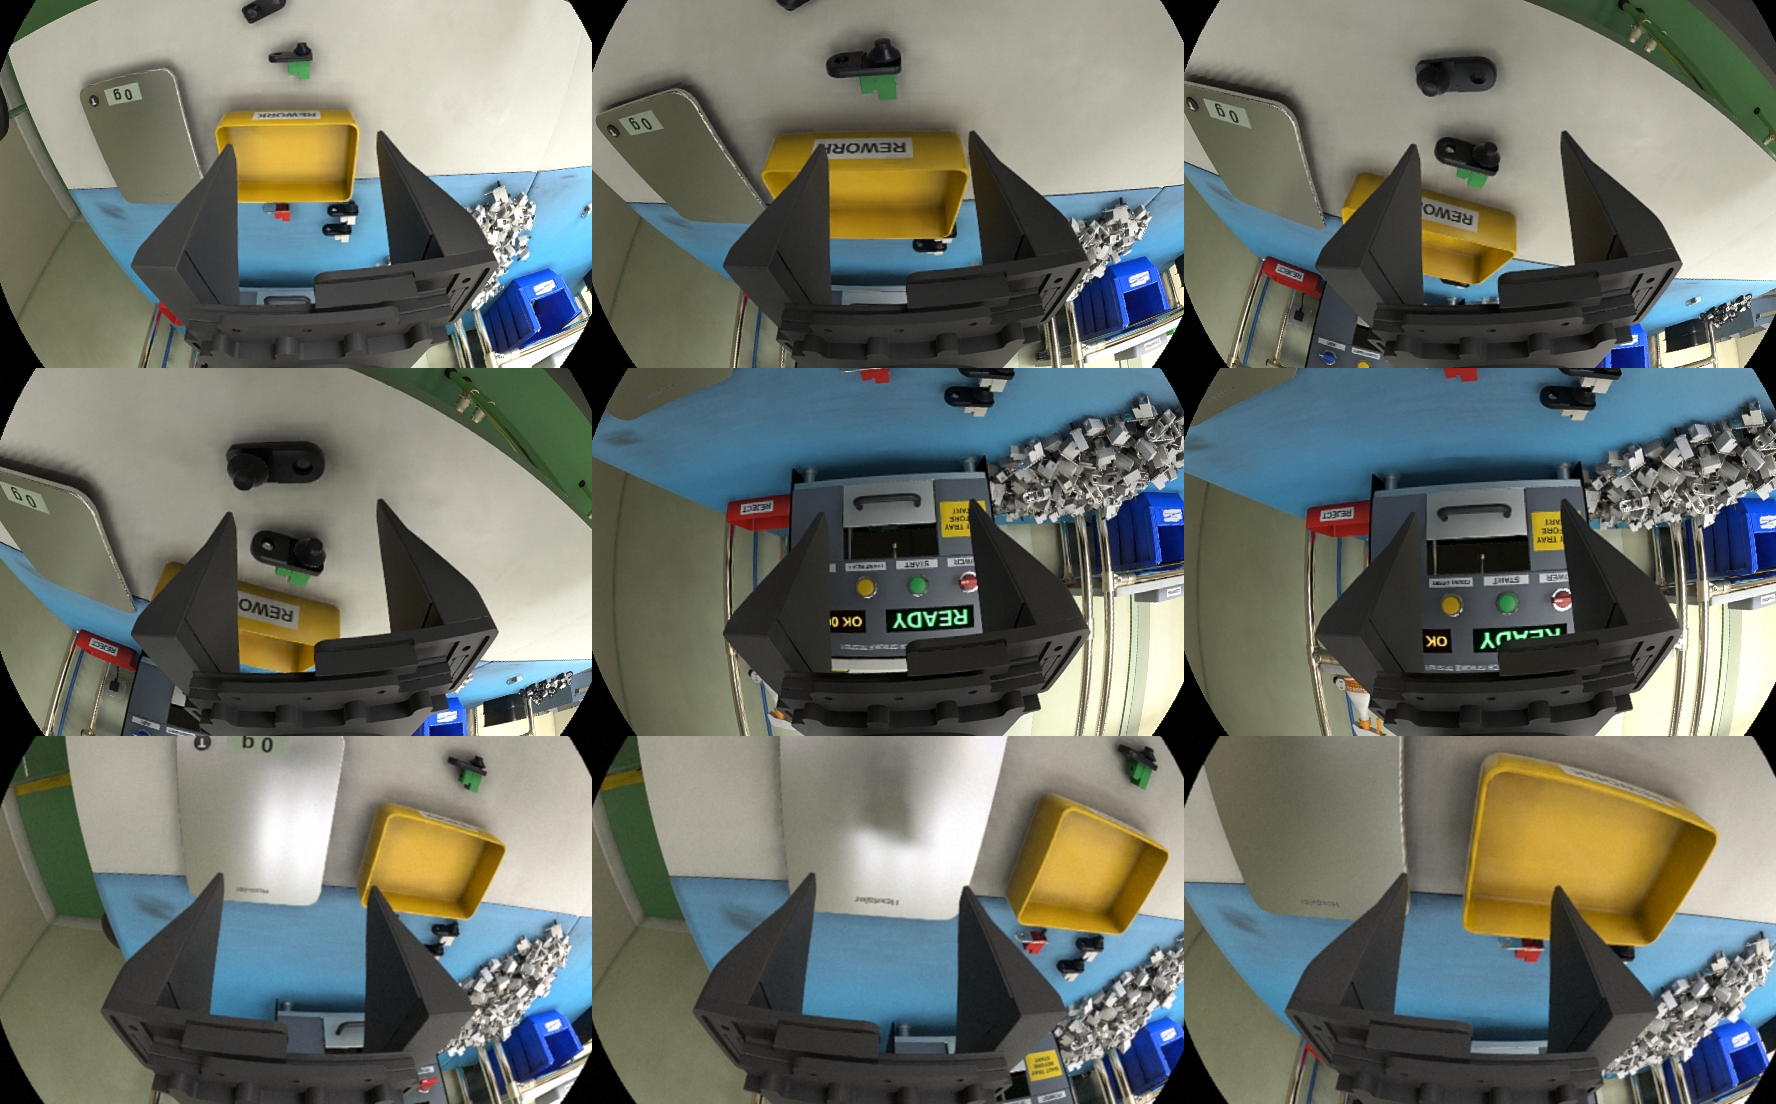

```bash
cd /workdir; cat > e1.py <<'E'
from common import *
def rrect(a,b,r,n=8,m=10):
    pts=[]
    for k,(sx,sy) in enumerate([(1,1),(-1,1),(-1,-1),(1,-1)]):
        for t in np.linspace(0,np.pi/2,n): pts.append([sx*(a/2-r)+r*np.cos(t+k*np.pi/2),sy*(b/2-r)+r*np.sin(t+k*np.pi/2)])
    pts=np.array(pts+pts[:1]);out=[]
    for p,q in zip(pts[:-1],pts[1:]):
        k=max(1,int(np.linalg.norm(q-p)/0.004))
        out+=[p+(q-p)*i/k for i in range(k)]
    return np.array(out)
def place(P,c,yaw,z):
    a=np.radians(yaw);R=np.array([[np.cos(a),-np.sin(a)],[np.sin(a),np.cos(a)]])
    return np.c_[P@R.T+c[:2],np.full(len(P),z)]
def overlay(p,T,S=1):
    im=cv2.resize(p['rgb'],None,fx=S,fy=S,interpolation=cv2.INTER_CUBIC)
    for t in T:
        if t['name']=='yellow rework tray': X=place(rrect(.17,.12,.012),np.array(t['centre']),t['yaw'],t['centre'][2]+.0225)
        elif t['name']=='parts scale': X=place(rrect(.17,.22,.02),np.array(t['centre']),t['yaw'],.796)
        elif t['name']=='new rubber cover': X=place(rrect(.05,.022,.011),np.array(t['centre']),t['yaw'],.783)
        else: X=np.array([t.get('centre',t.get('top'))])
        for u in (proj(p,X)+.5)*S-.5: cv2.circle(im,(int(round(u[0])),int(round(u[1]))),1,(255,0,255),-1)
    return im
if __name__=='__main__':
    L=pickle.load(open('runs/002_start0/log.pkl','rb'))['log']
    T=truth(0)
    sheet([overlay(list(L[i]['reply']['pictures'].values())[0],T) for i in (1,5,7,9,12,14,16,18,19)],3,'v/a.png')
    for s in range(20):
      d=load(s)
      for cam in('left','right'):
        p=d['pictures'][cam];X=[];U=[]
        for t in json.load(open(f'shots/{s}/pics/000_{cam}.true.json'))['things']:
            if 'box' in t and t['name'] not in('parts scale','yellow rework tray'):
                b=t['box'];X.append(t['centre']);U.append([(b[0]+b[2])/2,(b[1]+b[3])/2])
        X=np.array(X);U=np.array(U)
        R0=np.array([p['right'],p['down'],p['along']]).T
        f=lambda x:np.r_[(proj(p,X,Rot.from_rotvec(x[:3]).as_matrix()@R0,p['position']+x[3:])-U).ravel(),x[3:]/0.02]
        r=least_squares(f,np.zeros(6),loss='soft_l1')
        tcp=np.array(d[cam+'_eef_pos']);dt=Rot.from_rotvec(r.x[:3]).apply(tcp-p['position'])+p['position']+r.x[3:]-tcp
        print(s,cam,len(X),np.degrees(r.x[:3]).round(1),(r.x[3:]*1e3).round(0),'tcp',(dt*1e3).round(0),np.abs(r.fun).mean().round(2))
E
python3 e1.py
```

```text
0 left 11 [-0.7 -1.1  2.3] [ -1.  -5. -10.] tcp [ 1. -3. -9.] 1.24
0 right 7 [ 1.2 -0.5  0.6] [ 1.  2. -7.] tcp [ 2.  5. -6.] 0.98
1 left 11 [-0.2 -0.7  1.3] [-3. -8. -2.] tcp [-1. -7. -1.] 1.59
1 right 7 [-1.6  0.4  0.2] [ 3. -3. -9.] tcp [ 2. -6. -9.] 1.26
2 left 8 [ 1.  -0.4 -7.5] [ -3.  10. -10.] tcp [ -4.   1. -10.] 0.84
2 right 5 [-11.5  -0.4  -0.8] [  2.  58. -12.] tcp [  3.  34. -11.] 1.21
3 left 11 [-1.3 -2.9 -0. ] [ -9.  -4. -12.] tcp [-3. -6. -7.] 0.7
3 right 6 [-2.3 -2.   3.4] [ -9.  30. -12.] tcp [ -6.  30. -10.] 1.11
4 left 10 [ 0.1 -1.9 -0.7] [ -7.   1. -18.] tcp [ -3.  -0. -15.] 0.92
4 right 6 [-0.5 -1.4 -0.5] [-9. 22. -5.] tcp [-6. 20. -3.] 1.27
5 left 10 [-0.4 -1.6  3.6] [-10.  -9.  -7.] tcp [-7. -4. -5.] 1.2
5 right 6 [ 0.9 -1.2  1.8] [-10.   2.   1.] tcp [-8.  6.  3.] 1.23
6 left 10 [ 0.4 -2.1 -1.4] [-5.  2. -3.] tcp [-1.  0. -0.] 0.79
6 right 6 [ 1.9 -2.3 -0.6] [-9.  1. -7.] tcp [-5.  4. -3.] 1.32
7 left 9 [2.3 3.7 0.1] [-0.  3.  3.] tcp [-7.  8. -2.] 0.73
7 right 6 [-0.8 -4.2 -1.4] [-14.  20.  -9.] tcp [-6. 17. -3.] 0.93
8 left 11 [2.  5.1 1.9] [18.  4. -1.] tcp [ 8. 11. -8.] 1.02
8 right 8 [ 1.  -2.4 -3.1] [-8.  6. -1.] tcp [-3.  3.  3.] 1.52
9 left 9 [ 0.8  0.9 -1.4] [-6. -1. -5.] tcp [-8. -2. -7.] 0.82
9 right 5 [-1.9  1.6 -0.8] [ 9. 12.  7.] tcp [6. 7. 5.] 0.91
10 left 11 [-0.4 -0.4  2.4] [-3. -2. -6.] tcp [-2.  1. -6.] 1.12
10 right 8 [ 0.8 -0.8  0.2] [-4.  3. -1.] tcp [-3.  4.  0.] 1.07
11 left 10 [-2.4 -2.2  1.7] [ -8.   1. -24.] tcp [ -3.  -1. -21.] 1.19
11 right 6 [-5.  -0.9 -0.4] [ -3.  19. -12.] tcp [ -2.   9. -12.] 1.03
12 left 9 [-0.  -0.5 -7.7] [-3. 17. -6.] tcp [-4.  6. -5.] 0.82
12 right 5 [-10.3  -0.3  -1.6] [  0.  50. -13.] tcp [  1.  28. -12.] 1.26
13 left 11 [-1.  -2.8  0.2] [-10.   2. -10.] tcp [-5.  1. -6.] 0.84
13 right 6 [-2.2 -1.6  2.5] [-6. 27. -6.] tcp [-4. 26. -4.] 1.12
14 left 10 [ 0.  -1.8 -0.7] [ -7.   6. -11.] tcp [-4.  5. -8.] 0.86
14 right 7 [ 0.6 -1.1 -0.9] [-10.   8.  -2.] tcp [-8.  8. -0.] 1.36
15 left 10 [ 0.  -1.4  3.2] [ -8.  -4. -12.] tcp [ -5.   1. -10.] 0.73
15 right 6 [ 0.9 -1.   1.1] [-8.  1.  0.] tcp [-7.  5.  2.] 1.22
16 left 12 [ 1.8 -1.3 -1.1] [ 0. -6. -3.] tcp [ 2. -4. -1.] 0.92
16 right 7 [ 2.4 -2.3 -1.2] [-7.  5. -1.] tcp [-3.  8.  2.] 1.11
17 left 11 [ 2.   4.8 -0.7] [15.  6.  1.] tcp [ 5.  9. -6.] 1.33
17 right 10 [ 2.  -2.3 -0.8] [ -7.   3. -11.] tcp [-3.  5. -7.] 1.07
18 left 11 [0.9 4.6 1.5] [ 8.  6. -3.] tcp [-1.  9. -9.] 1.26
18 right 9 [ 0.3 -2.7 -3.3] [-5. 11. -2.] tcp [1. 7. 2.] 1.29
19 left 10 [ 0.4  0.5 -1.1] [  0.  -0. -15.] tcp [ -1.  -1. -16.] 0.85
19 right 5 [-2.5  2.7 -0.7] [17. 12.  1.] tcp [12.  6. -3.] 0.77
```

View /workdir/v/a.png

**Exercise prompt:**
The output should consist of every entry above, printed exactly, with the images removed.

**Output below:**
```bash
cd /workdir; cat > e1.py <<'E'
from common import *
def rrect(a,b,r,n=8,m=10):
    pts=[]
    for k,(sx,sy) in enumerate([(1,1),(-1,1),(-1,-1),(1,-1)]):
        for t in np.linspace(0,np.pi/2,n): pts.append([sx*(a/2-r)+r*np.cos(t+k*np.pi/2),sy*(b/2-r)+r*np.sin(t+k*np.pi/2)])
    pts=np.array(pts+pts[:1]);out=[]
    for p,q in zip(pts[:-1],pts[1:]):
        k=max(1,int(np.linalg.norm(q-p)/0.004))
        out+=[p+(q-p)*i/k for i in range(k)]
    return np.array(out)
def place(P,c,yaw,z):
    a=np.radians(yaw);R=np.array([[np.cos(a),-np.sin(a)],[np.sin(a),np.cos(a)]])
    return np.c_[P@R.T+c[:2],np.full(len(P),z)]
def overlay(p,T,S=1):
    im=cv2.resize(p['rgb'],None,fx=S,fy=S,interpolation=cv2.INTER_CUBIC)
    for t in T:
        if t['name']=='yellow rework tray': X=place(rrect(.17,.12,.012),np.array(t['centre']),t['yaw'],t['centre'][2]+.0225)
        elif t['name']=='parts scale': X=place(rrect(.17,.22,.02),np.array(t['centre']),t['yaw'],.796)
        elif t['name']=='new rubber cover': X=place(rrect(.05,.022,.011),np.array(t['centre']),t['yaw'],.783)
        else: X=np.array([t.get('centre',t.get('top'))])
        for u in (proj(p,X)+.5)*S-.5: cv2.circle(im,(int(round(u[0])),int(round(u[1]))),1,(255,0,255),-1)
    return im
if __name__=='__main__':
    L=pickle.load(open('runs/002_start0/log.pkl','rb'))['log']
    T=truth(0)
    sheet([overlay(list(L[i]['reply']['pictures'].values())[0],T) for i in (1,5,7,9,12,14,16,18,19)],3,'v/a.png')
    for s in range(20):
      d=load(s)
      for cam in('left','right'):
        p=d['pictures'][cam];X=[];U=[]
        for t in json.load(open(f'shots/{s}/pics/000_{cam}.true.json'))['things']:
            if 'box' in t and t['name'] not in('parts scale','yellow rework tray'):
                b=t['box'];X.append(t['centre']);U.append([(b[0]+b[2])/2,(b[1]+b[3])/2])
        X=np.array(X);U=np.array(U)
        R0=np.array([p['right'],p['down'],p['along']]).T
        f=lambda x:np.r_[(proj(p,X,Rot.from_rotvec(x[:3]).as_matrix()@R0,p['position']+x[3:])-U).ravel(),x[3:]/0.02]
        r=least_squares(f,np.zeros(6),loss='soft_l1')
        tcp=np.array(d[cam+'_eef_pos']);dt=Rot.from_rotvec(r.x[:3]).apply(tcp-p['position'])+p['position']+r.x[3:]-tcp
        print(s,cam,len(X),np.degrees(r.x[:3]).round(1),(r.x[3:]*1e3).round(0),'tcp',(dt*1e3).round(0),np.abs(r.fun).mean().round(2))
E
python3 e1.py
```

```text
0 left 11 [-0.7 -1.1  2.3] [ -1.  -5. -10.] tcp [ 1. -3. -9.] 1.24
0 right 7 [ 1.2 -0.5  0.6] [ 1.  2. -7.] tcp [ 2.  5. -6.] 0.98
1 left 11 [-0.2 -0.7  1.3] [-3. -8. -2.] tcp [-1. -7. -1.] 1.59
1 right 7 [-1.6  0.4  0.2] [ 3. -3. -9.] tcp [ 2. -6. -9.] 1.26
2 left 8 [ 1.  -0.4 -7.5] [ -3.  10. -10.] tcp [ -4.   1. -10.] 0.84
2 right 5 [-11.5  -0.4  -0.8] [  2.  58. -12.] tcp [  3.  34. -11.] 1.21
3 left 11 [-1.3 -2.9 -0. ] [ -9.  -4. -12.] tcp [-3. -6. -7.] 0.7
3 right 6 [-2.3 -2.   3.4] [ -9.  30. -12.] tcp [ -6.  30. -10.] 1.11
4 left 10 [ 0.1 -1.9 -0.7] [ -7.   1. -18.] tcp [ -3.  -0. -15.] 0.92
4 right 6 [-0.5 -1.4 -0.5] [-9. 22. -5.] tcp [-6. 20. -3.] 1.27
5 left 10 [-0.4 -1.6  3.6] [-10.  -9.  -7.] tcp [-7. -4. -5.] 1.2
5 right 6 [ 0.9 -1.2  1.8] [-10.   2.   1.] tcp [-8.  6.  3.] 1.23
6 left 10 [ 0.4 -2.1 -1.4] [-5.  2. -3.] tcp [-1.  0. -0.] 0.79
6 right 6 [ 1.9 -2.3 -0.6] [-9.  1. -7.] tcp [-5.  4. -3.] 1.32
7 left 9 [2.3 3.7 0.1] [-0.  3.  3.] tcp [-7.  8. -2.] 0.73
7 right 6 [-0.8 -4.2 -1.4] [-14.  20.  -9.] tcp [-6. 17. -3.] 0.93
8 left 11 [2.  5.1 1.9] [18.  4. -1.] tcp [ 8. 11. -8.] 1.02
8 right 8 [ 1.  -2.4 -3.1] [-8.  6. -1.] tcp [-3.  3.  3.] 1.52
9 left 9 [ 0.8  0.9 -1.4] [-6. -1. -5.] tcp [-8. -2. -7.] 0.82
9 right 5 [-1.9  1.6 -0.8] [ 9. 12.  7.] tcp [6. 7. 5.] 0.91
10 left 11 [-0.4 -0.4  2.4] [-3. -2. -6.] tcp [-2.  1. -6.] 1.12
10 right 8 [ 0.8 -0.8  0.2] [-4.  3. -1.] tcp [-3.  4.  0.] 1.07
11 left 10 [-2.4 -2.2  1.7] [ -8.   1. -24.] tcp [ -3.  -1. -21.] 1.19
11 right 6 [-5.  -0.9 -0.4] [ -3.  19. -12.] tcp [ -2.   9. -12.] 1.03
12 left 9 [-0.  -0.5 -7.7] [-3. 17. -6.] tcp [-4.  6. -5.] 0.82
12 right 5 [-10.3  -0.3  -1.6] [  0.  50. -13.] tcp [  1.  28. -12.] 1.26
13 left 11 [-1.  -2.8  0.2] [-10.   2. -10.] tcp [-5.  1. -6.] 0.84
13 right 6 [-2.2 -1.6  2.5] [-6. 27. -6.] tcp [-4. 26. -4.] 1.12
14 left 10 [ 0.  -1.8 -0.7] [ -7.   6. -11.] tcp [-4.  5. -8.] 0.86
14 right 7 [ 0.6 -1.1 -0.9] [-10.   8.  -2.] tcp [-8.  8. -0.] 1.36
15 left 10 [ 0.  -1.4  3.2] [ -8.  -4. -12.] tcp [ -5.   1. -10.] 0.73
15 right 6 [ 0.9 -1.   1.1] [-8.  1.  0.] tcp [-7.  5.  2.] 1.22
16 left 12 [ 1.8 -1.3 -1.1] [ 0. -6. -3.] tcp [ 2. -4. -1.] 0.92
16 right 7 [ 2.4 -2.3 -1.2] [-7.  5. -1.] tcp [-3.  8.  2.] 1.11
17 left 11 [ 2.   4.8 -0.7] [15.  6.  1.] tcp [ 5.  9. -6.] 1.33
17 right 10 [ 2.  -2.3 -0.8] [ -7.   3. -11.] tcp [-3.  5. -7.] 1.07
18 left 11 [0.9 4.6 1.5] [ 8.  6. -3.] tcp [-1.  9. -9.] 1.26
18 right 9 [ 0.3 -2.7 -3.3] [-5. 11. -2.] tcp [1. 7. 2.] 1.29
19 left 10 [ 0.4  0.5 -1.1] [  0.  -0. -15.] tcp [ -1.  -1. -16.] 0.85
19 right 5 [-2.5  2.7 -0.7] [17. 12.  1.] tcp [12.  6. -3.] 0.77
```

View /workdir/v/a.png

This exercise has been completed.